2013-04-07

Difficult to Categorize | 2 | Is it ADULT?

The fact is that Famepunk Part 2: Middlemarch concerns the birth and progress of a passionate, comical, highly combustible love affair between two teenage girls who also happen to be competing as champions on the international tennis circuit in 1988--and it contains a great deal of lesbian sexual content. It just does. In the Famepunk series, this is the book about young dumb love, the modern take on Romeo & Juliet & Heathcliff & Cathy; like Twilight. Except—importantly! importantly!—with actual sex scenes and lesbians. Lots of and quite long scenes, too, this book is 800 pages long.

RIP Roger Ebert 1942-2013
I don’t mean to exaggerate. Middlemarch is not a porno. It has erotic moments (many) but it’s not erotic like Judith Krantz’s Scruples, for instance, or The Story of O or Anne Rice’s Beauty novels. All of which, yes, while admiring them I would vote YES to save aside in the adults’ reading room at the public library as in the North American home. But Famepunk? Tons of sex, sure, but all plot-driven, not the plot itself. There are many other things that happen, many other characters. Ronald Reagan appears in a phone call, for goodness sake—there’s a potluck buffet in a Panhandle church basement. You ask me, is Famepunk Part 2: Middlemarch for adults? I answer: Certainly—all adults! All adult readers are welcome.

But is it ADULT?

I spend some days slightly flummoxed by this question. I’ve returned to Smashwords and as directed in the FAQ, I’ve clicked the homepage adult content filter ON to OFF. I see what they’re getting at right away when “Criss Cross Romance Short Story” gets replaced by “Fuck the Foreplay” at the top of the Gay & Lesbian Most Downloaded list; there are many additional lesbian ADULT titles to browse. I've now read two, one set in Japan and the other written by an extremely prolific young man from Oklahoma (male authors have always written a lot of the lesbian fiction that sees the light of day).

Clicking the ADULT box while publishing a book in the Lesbian Erotica category, as the hard-working author of Daisuki did, I can understand—if I believed Middlemarch belonged there, I'd do it, too. But what the hell motivation lies behind clicking the ADULT box for a book with hardly any sex? I’m mystified—although I assume there’s some concerted effort going into the pursuit of horny reader dollars, the ADULT tag here advertising the presence of sex to an audience that favors, for whatever reason, softcore material. Finally it hits me. This is the ADULT from the cable TV warning: The following program contains adult subject matter. Viewer discretion is advised. This is that category, out in the world now, inside writers’ heads, as a question: Would that warning be required up-front if their novel were a TV movie?

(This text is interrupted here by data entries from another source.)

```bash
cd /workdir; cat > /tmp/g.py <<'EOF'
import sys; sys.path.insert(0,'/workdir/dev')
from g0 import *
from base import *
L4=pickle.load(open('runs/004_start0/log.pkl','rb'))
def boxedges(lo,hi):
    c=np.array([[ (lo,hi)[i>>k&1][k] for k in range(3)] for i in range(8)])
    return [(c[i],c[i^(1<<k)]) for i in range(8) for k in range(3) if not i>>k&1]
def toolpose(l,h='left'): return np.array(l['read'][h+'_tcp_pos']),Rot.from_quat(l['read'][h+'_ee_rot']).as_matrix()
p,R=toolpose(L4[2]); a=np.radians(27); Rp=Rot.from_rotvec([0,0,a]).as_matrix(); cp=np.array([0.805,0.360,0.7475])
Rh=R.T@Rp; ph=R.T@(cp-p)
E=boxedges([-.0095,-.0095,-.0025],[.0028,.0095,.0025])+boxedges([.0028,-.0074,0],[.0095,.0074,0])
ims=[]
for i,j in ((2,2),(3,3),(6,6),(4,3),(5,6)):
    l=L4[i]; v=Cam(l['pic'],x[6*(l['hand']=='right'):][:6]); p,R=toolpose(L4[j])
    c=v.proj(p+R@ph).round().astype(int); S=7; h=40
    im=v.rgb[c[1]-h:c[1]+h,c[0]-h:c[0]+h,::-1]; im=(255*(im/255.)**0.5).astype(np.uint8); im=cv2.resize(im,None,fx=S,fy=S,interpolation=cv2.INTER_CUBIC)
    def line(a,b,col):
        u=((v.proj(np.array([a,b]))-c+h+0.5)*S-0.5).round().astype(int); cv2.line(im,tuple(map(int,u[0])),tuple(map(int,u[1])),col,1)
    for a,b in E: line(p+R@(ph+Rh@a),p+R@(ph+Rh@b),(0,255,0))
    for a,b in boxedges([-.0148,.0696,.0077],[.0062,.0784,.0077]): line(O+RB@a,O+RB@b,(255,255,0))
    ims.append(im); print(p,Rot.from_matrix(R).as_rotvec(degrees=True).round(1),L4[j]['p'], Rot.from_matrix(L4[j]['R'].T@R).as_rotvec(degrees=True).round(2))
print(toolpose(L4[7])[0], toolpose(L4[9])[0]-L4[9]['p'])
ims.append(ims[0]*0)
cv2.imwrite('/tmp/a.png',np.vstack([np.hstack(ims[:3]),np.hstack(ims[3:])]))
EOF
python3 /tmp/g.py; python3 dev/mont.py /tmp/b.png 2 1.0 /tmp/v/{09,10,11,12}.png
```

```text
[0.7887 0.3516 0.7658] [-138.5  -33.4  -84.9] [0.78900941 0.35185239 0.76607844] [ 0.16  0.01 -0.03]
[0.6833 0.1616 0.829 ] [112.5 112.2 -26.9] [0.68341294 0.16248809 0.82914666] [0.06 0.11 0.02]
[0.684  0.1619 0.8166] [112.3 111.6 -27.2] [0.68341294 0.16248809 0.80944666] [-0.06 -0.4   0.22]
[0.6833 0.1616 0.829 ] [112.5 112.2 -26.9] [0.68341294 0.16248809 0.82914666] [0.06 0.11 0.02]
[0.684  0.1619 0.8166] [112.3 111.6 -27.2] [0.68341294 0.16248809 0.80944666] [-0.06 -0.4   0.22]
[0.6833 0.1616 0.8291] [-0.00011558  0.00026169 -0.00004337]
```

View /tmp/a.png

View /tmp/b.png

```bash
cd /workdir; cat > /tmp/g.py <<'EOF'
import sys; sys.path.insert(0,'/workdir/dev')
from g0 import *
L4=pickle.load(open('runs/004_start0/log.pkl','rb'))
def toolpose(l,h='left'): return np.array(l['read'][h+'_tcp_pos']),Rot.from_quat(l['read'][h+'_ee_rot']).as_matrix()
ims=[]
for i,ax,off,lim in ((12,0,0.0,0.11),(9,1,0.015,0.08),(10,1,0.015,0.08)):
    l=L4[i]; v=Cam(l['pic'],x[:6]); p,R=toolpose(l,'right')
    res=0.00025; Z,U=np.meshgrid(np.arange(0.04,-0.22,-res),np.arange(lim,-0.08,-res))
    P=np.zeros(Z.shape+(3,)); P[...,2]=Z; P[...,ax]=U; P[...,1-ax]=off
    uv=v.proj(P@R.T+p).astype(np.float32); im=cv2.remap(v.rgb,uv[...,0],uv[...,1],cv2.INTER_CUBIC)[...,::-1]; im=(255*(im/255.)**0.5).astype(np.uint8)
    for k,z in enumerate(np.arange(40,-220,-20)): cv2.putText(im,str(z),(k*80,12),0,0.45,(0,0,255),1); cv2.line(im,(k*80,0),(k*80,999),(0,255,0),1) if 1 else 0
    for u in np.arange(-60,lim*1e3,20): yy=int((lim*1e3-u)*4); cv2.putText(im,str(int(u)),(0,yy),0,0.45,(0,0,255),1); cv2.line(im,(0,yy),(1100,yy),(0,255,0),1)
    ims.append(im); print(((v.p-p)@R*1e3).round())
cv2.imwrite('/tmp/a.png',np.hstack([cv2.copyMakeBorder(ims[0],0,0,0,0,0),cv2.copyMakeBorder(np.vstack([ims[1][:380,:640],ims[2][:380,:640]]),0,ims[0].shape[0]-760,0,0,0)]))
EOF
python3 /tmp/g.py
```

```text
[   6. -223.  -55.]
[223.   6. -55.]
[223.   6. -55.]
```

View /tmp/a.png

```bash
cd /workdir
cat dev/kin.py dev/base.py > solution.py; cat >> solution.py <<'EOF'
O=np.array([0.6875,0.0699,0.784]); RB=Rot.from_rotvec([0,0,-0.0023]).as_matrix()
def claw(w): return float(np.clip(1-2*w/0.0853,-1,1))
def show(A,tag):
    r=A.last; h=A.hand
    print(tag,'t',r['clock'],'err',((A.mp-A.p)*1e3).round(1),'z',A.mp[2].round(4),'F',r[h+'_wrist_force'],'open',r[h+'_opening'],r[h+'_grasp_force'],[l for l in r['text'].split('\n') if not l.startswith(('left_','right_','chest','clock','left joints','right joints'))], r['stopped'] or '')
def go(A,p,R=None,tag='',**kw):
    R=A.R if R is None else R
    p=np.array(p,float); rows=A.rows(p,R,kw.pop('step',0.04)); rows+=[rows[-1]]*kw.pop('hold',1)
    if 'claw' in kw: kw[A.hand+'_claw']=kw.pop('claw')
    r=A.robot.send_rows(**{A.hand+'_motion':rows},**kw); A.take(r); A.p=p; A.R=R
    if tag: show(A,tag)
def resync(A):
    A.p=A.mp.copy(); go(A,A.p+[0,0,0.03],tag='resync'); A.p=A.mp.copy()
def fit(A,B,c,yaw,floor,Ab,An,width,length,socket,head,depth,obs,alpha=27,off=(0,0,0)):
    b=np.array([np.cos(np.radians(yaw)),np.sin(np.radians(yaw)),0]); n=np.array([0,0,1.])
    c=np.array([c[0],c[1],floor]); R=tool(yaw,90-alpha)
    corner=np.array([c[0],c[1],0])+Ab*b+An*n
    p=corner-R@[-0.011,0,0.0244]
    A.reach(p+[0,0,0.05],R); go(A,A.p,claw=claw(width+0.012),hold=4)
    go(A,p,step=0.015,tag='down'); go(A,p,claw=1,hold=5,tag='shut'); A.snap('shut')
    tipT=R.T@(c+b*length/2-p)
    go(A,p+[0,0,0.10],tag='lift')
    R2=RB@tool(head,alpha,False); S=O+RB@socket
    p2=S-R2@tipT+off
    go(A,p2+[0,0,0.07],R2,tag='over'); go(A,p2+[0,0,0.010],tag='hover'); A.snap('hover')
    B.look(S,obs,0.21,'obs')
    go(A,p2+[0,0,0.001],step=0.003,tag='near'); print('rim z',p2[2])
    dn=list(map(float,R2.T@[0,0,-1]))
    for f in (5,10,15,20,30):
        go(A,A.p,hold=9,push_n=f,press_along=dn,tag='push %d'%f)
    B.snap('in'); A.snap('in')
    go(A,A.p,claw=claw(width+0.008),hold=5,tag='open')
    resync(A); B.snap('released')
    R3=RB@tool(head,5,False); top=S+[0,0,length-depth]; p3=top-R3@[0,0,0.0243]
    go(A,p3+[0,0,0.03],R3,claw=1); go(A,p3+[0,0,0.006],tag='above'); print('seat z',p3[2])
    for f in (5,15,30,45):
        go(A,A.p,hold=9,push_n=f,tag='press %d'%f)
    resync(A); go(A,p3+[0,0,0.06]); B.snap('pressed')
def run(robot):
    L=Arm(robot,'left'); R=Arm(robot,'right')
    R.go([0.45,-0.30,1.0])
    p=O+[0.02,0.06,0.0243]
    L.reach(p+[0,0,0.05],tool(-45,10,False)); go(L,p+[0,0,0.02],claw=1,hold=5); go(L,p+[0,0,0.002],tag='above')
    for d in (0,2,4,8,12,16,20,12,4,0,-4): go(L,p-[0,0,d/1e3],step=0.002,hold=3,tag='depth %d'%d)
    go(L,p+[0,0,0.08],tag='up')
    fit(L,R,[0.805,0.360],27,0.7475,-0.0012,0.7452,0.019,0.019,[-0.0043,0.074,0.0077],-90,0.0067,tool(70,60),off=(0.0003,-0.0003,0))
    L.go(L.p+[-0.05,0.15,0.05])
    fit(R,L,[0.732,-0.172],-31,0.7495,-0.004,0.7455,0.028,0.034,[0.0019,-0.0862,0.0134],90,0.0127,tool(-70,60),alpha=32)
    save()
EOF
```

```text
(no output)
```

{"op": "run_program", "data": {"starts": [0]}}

First: for Famepunk, yes, naturally. But: I do not accept that category. I think it’s bogus. I decry the strain of self-censorship it fosters, the infiltration of private imagination by market forces that it both invites and represents. I believe all art works, including those created for children, should aspire to excite interest and pleasure among the most sophisticated and discerning "grown-up" adults available. Only books that have no hope of doing so should come with warnings, in my opinion.